There is more in the trading update: “It is expected that earnings per share for the six months ended 30 September 2015, will be between 10% (2 023 cents) and 15% (1 911 cents) lower compared to the prior period’s 2 248 cents.” Most of this is likely as a result of heavy spend in their ecommerce business, ramping that up sharply. If you could compare that division to another at a global level, you would have to say Amazon. Amazon are spending like crazy to build a huge network, in order to roll out the biggest retailer known to mankind, it may take another decade and a half, I am sure it is bound to happen, when Amazon profits eclipse those of Walmart. I am not too sure what to make of the numbers, at face value it looks pretty decent. And Tencent is completely flat, so, for all intents and purposes, the move from Naspers today might well actually look directly at these numbers.
Nike had a big announcement last evening, sending the stock up over three and a half percent in the aftermarket. Why, what, where? The release tells you everything: Nike, inc. announces new $12 billion share repurchase program, 14 percent increase in quarterly dividend and two-for-one stock split. The current 8 billion Dollar repurchase program will finish in fiscal year 2016, that is when the next one will start. This is a pretty aggressive buyback by historic standards, the release quotes CEO Mark Parker (not related to Spiderman) as saying the company has returned 23 billion Dollars to shareholders over 14 years.
This buyback represents 50 percent of all the buybacks in the last decade and a half. And more impressive is that 12 billion is to the current market cap of 107 billion a healthy 11.2 percent. Which means that once the shares have been bought back, the company will report results on less than 90 percent of the current shares in issue, if of course they get to buy them at current prices.
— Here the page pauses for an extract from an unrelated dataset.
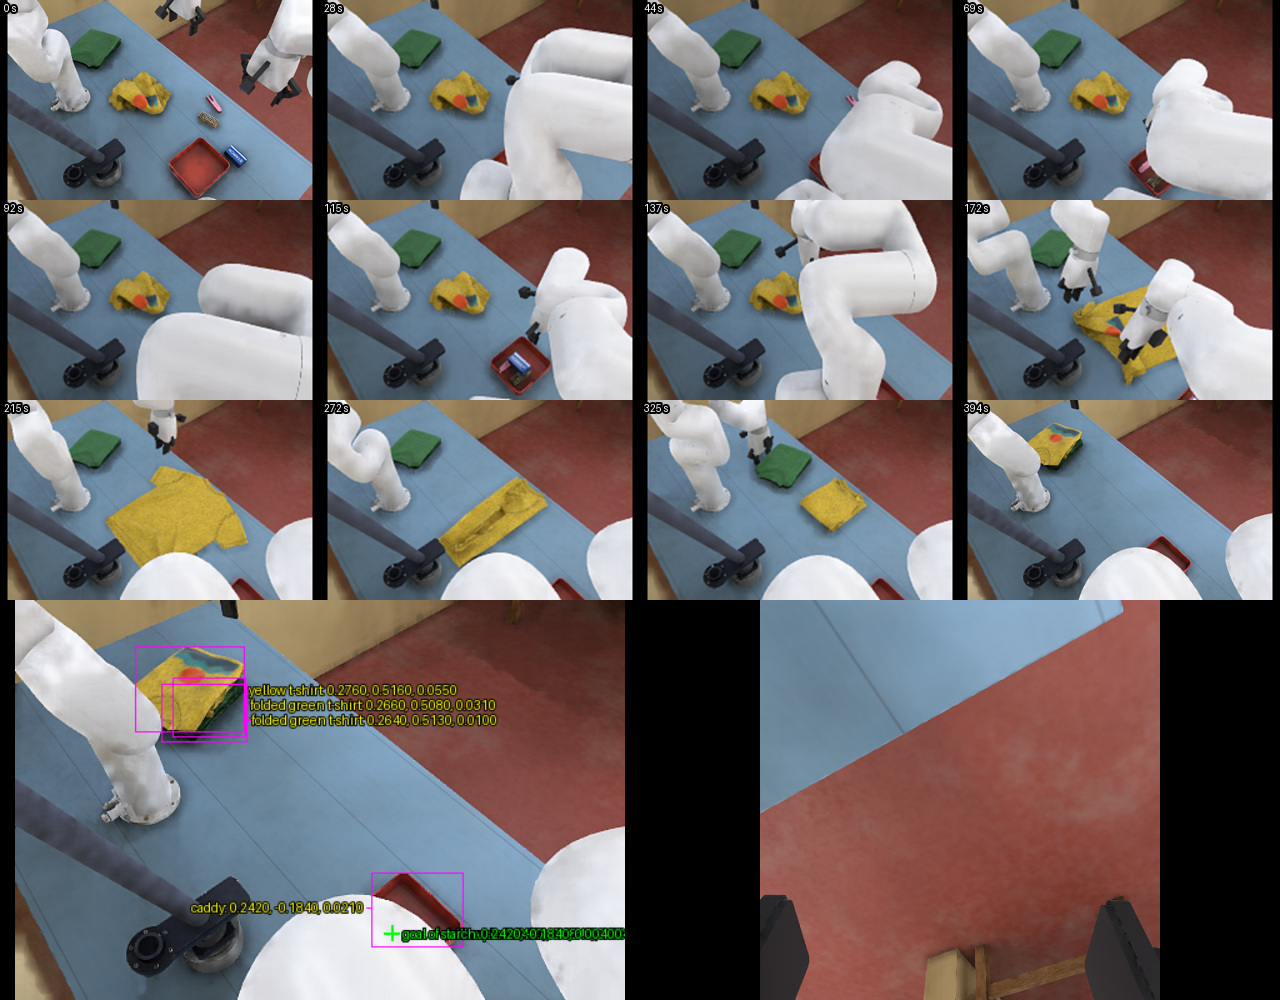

Whilst the dividend has been hiked to 32 cents, at the two for one split it is 16 cents, an annualised 64 cents on a share price of 65 Dollars (half of the current 130 Dollars), not even one percent yield before tax. You certainly are not owning this business for the yield, rather you are owning the business for the growth prospects. Nike stock will begin trading on the split adjusted basis on the 24th of December this year. An early Christmas present for sure!!
Linkfest, lap it up
As people get richer and as technology improves there are trickle down benefits – Swaziland close to eliminating malaria. Its great to see the progress being made, as malaria mostly effects the poor.
Sticking with our neighbouring countries – Biggest Diamond in More Than a Century Discovered in Botswana.
It is amazing what machines can learn to do. Given the rise in organic branded food, this Robot will go a long way to helping farmers get maximum yield from their land – This robot kills weeds, and could end the need for herbicides on farms
Something light for a Friday. There are few things that are more painful than stepping on a Lego block, now there is a solution – Lego has invented a slipper to prevent injury-by-Lego
Home again, home again, jiggety-jog. Stocks across Asia are flat too, I am guessing that is the way that we will start ourselves here in Jozi. Pirates must win smartly this weekend and not concede a goal, it would be awesome to have another star on the jersey! Did you see Jack Dorsey’s other business called Square which IPO’ed yesterday, the stock closed up 45 percent, the company attracted a pretty high profile listing parade, it raised not even one quarter of a billion Dollars. And to think that I read that IPO fatigue had set in, not quite.
Sent to you by Sasha and Michael on behalf of team Vestact.